And so it happened that before 2010, Anambra State had never reelected anyone to serve for a second term in office. Governor Peter Obi was the first to be elected to serve for a second term in office and that was in 2010 when he defeated Dr. Ngige whom many thought was better positioned to win the election. Then fast-forward to 2014 when Obi and a few others championed Governor Obiano’s campaign, and finally in 2017 when Obiano championed his own campaign for reelection.

In all of these experiences, the constant denominator is the overwhelming influence of elites in who becomes the governor. Mbadinuju could not secure reelection because of the war that was waged against him by the elites. Ngige could not return to the Government House because after his initial class suicide the first time, the elites could no longer trust him with that position. In 2017, Governor Obiano and his wife, when it dawned on them that they could serve for just one term, moved swiftly. They embarked on a kind of campaign that except in 2014 during which time Peter Obi went around begging for support for Obiano, has not been seen before. They went from house to house, meeting elites, and begging for support. Then eventually, it was a consensus for Governor Obiano in 2017. In 2010, Peter Obi’s advantage was running against a very popular Dr. Ngige posed to win, but was not trusted by the elites, this, among other factors was the deciding feature of that election.

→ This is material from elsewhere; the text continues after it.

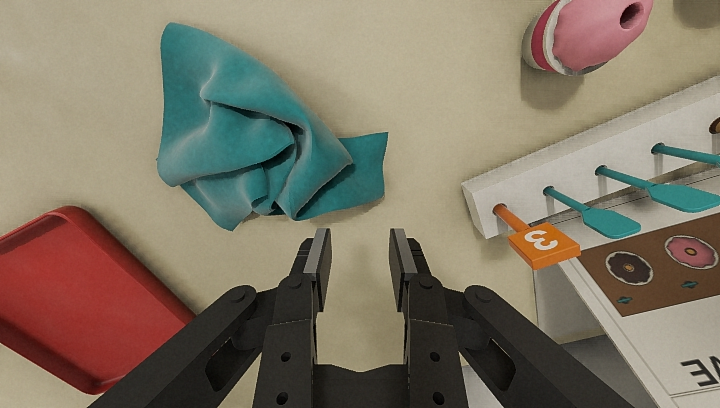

In 2021, the signs are there again that whoever has the blessings of the elites, is going to win the election. Election is often a payback time for Anambra elites. It is during election seasons like this that they take their own pound of flesh because, they are consulted and their support is courted. A handful of these elites provide stupendous amounts of money to grease the campaign and election proper. In an election season such as we have now, candidates are assessed on the basis of their relationship with elites and how, if they have been in power before, they have managed their newfound fame and privileges. Indeed, it is not so much about good governance more than it is about the character of the politician. And this is what is going to happen again in November 2021.

In the end, such criteria as readiness to govern, applicability or relevance of a candidates’ manifesto, etc, most times, in reality, do not matter at all.

Without any equivocation, less than thirty days to the election, we can clearly see that the November gubernatorial contest is squarely between Prof. Charles Soludo of the APGA and Sen. Andy Uba of the APC, both of whom are elites themselves. Andy Uba especially has been a factor in Anambra election since 1999. The PDP is at a distant third place. Between Soludo and Uba, whoever has the support of most elites in the state will win the election. This is because it is the elites that determine who wins an election in their own domain where they deploy the full measure of their capabilities. In many instances, these elites already have goodwill built over the years through their community service, generosity, and vast wealth. Some of them control certain segments of the election machinery. During elections, they deploy all those in support of their own preferred candidate. Any elite committed to helping any candidate running for governor usually commit to “deliver” his local government or zone to the candidate. Many of them already have hundreds of everyday people under their influence who naturally look up to them for political direction. Some also have other wealthy people in their locality or zone, under their influence.

In all, these elites have enormous sums of money which they are willing to deploy on Election Day to ensure that their preferred candidate wins in their locality. In short, form, what happens is that candidates hand over their election victory in whole or in part, to elites or stakeholders supporting them at various local governments depending on how the candidate and his party plan their victory. Therefore, the farther the spread of elite support one gets the better chances of winning. There is not a single governorship election that has been won in Anambra state that was not a win for the candidate most preferred by the elites.

With much of the structures enabling the preponderance of elites’ influence in Anambra’s electoral victory or defeat still very much in place, it is very unlikely that the November 6 governorship election in Anambra state will be won by a candidate who is not supported by most of these stakeholders. In the end, such criteria as readiness to govern, applicability or relevance of a candidates’ manifesto, etc, most times, in reality, do not matter at all. Matter of fact, thousands of voters will vote someone linked to a ‘big man in their village or area, told them to vote for, while a thousand others sell their votes and are bought by willing buyers with enough money to buy as many as it is possible. The percentage of informed and enlightened voters who vote based on clear-cut potential performance analysis are few and very insignificant to make any difference in the election turnout.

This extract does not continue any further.